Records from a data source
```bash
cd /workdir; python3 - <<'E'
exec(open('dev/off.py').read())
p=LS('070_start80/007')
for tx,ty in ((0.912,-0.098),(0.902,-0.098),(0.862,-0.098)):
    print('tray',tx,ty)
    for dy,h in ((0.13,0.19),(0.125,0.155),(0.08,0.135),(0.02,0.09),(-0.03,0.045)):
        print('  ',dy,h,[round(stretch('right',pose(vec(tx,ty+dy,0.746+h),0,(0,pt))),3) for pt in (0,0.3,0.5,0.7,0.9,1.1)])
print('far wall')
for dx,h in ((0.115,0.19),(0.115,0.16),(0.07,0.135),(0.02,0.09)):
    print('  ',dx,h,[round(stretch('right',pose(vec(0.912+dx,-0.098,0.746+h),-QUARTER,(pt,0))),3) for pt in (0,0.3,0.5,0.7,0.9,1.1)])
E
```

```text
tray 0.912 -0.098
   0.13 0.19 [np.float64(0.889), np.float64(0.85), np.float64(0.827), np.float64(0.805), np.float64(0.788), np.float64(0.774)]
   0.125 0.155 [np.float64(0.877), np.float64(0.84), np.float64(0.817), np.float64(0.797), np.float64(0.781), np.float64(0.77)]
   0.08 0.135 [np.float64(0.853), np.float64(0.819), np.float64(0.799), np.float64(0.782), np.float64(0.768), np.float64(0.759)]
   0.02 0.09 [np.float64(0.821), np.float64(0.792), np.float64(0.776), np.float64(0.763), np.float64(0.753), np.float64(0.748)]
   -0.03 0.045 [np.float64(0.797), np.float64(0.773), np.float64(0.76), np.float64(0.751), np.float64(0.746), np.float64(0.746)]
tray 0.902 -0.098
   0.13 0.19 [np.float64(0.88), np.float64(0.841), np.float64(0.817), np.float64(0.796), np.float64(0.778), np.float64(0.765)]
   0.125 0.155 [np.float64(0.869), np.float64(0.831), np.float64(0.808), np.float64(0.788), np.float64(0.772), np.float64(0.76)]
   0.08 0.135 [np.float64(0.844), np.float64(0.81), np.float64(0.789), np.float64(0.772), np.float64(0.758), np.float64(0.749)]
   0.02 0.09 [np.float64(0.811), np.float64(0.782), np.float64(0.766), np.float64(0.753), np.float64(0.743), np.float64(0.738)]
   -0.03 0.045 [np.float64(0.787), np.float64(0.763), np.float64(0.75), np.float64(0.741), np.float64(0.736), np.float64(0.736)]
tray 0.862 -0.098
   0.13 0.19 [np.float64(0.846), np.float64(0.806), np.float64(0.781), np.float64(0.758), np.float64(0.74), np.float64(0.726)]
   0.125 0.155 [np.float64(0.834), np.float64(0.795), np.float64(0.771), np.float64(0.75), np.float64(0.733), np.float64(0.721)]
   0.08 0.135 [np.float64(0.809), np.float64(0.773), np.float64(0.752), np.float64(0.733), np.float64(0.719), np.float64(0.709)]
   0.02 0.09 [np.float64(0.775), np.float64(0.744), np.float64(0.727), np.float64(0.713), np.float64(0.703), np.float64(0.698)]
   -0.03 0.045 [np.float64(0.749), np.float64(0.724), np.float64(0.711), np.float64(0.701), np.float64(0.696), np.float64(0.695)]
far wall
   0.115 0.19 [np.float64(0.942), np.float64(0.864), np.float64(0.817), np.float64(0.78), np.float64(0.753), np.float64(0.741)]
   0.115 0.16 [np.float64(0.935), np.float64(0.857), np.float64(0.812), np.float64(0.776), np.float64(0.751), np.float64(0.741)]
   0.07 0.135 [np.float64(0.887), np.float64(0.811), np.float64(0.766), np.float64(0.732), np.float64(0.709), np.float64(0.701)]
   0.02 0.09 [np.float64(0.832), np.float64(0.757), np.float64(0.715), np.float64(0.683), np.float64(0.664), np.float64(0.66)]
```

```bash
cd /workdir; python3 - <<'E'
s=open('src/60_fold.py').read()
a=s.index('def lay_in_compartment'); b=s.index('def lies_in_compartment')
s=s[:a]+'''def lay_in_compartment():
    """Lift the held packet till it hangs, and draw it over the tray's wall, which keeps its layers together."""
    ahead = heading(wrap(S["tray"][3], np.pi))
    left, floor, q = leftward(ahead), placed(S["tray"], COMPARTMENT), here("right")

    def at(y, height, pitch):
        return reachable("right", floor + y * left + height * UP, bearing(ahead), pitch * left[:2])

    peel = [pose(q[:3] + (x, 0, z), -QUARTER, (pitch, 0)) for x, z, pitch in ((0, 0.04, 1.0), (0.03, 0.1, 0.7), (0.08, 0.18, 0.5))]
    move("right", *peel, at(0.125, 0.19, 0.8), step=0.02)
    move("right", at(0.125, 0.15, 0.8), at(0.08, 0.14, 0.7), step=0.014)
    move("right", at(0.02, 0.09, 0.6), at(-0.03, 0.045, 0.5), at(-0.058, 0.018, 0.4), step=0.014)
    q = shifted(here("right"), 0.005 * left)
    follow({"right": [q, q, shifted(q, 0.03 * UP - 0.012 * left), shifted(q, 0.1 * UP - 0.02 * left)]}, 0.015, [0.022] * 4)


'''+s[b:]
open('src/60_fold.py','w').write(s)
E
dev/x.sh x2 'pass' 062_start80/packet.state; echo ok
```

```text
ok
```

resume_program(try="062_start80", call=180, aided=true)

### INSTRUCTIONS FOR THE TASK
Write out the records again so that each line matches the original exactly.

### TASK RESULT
```bash
cd /workdir; python3 - <<'E'
exec(open('dev/off.py').read())
p=LS('070_start80/007')
for tx,ty in ((0.912,-0.098),(0.902,-0.098),(0.862,-0.098)):
    print('tray',tx,ty)
    for dy,h in ((0.13,0.19),(0.125,0.155),(0.08,0.135),(0.02,0.09),(-0.03,0.045)):
        print('  ',dy,h,[round(stretch('right',pose(vec(tx,ty+dy,0.746+h),0,(0,pt))),3) for pt in (0,0.3,0.5,0.7,0.9,1.1)])
print('far wall')
for dx,h in ((0.115,0.19),(0.115,0.16),(0.07,0.135),(0.02,0.09)):
    print('  ',dx,h,[round(stretch('right',pose(vec(0.912+dx,-0.098,0.746+h),-QUARTER,(pt,0))),3) for pt in (0,0.3,0.5,0.7,0.9,1.1)])
E
```

```text
tray 0.912 -0.098
   0.13 0.19 [np.float64(0.889), np.float64(0.85), np.float64(0.827), np.float64(0.805), np.float64(0.788), np.float64(0.774)]
   0.125 0.155 [np.float64(0.877), np.float64(0.84), np.float64(0.817), np.float64(0.797), np.float64(0.781), np.float64(0.77)]
   0.08 0.135 [np.float64(0.853), np.float64(0.819), np.float64(0.799), np.float64(0.782), np.float64(0.768), np.float64(0.759)]
   0.02 0.09 [np.float64(0.821), np.float64(0.792), np.float64(0.776), np.float64(0.763), np.float64(0.753), np.float64(0.748)]
   -0.03 0.045 [np.float64(0.797), np.float64(0.773), np.float64(0.76), np.float64(0.751), np.float64(0.746), np.float64(0.746)]
tray 0.902 -0.098
   0.13 0.19 [np.float64(0.88), np.float64(0.841), np.float64(0.817), np.float64(0.796), np.float64(0.778), np.float64(0.765)]
   0.125 0.155 [np.float64(0.869), np.float64(0.831), np.float64(0.808), np.float64(0.788), np.float64(0.772), np.float64(0.76)]
   0.08 0.135 [np.float64(0.844), np.float64(0.81), np.float64(0.789), np.float64(0.772), np.float64(0.758), np.float64(0.749)]
   0.02 0.09 [np.float64(0.811), np.float64(0.782), np.float64(0.766), np.float64(0.753), np.float64(0.743), np.float64(0.738)]
   -0.03 0.045 [np.float64(0.787), np.float64(0.763), np.float64(0.75), np.float64(0.741), np.float64(0.736), np.float64(0.736)]
tray 0.862 -0.098
   0.13 0.19 [np.float64(0.846), np.float64(0.806), np.float64(0.781), np.float64(0.758), np.float64(0.74), np.float64(0.726)]
   0.125 0.155 [np.float64(0.834), np.float64(0.795), np.float64(0.771), np.float64(0.75), np.float64(0.733), np.float64(0.721)]
   0.08 0.135 [np.float64(0.809), np.float64(0.773), np.float64(0.752), np.float64(0.733), np.float64(0.719), np.float64(0.709)]
   0.02 0.09 [np.float64(0.775), np.float64(0.744), np.float64(0.727), np.float64(0.713), np.float64(0.703), np.float64(0.698)]
   -0.03 0.045 [np.float64(0.749), np.float64(0.724), np.float64(0.711), np.float64(0.701), np.float64(0.696), np.float64(0.695)]
far wall
   0.115 0.19 [np.float64(0.942), np.float64(0.864), np.float64(0.817), np.float64(0.78), np.float64(0.753), np.float64(0.741)]
   0.115 0.16 [np.float64(0.935), np.float64(0.857), np.float64(0.812), np.float64(0.776), np.float64(0.751), np.float64(0.741)]
   0.07 0.135 [np.float64(0.887), np.float64(0.811), np.float64(0.766), np.float64(0.732), np.float64(0.709), np.float64(0.701)]
   0.02 0.09 [np.float64(0.832), np.float64(0.757), np.float64(0.715), np.float64(0.683), np.float64(0.664), np.float64(0.66)]
```

```bash
cd /workdir; python3 - <<'E'
s=open('src/60_fold.py').read()
a=s.index('def lay_in_compartment'); b=s.index('def lies_in_compartment')
s=s[:a]+'''def lay_in_compartment():
    """Lift the held packet till it hangs, and draw it over the tray's wall, which keeps its layers together."""
    ahead = heading(wrap(S["tray"][3], np.pi))
    left, floor, q = leftward(ahead), placed(S["tray"], COMPARTMENT), here("right")

    def at(y, height, pitch):
        return reachable("right", floor + y * left + height * UP, bearing(ahead), pitch * left[:2])

    peel = [pose(q[:3] + (x, 0, z), -QUARTER, (pitch, 0)) for x, z, pitch in ((0, 0.04, 1.0), (0.03, 0.1, 0.7), (0.08, 0.18, 0.5))]
    move("right", *peel, at(0.125, 0.19, 0.8), step=0.02)
    move("right", at(0.125, 0.15, 0.8), at(0.08, 0.14, 0.7), step=0.014)
    move("right", at(0.02, 0.09, 0.6), at(-0.03, 0.045, 0.5), at(-0.058, 0.018, 0.4), step=0.014)
    q = shifted(here("right"), 0.005 * left)
    follow({"right": [q, q, shifted(q, 0.03 * UP - 0.012 * left), shifted(q, 0.1 * UP - 0.02 * left)]}, 0.015, [0.022] * 4)


'''+s[b:]
open('src/60_fold.py','w').write(s)
E
dev/x.sh x2 'pass' 062_start80/packet.state; echo ok
```

```text
ok
```

resume_program(try="062_start80", call=180, aided=true)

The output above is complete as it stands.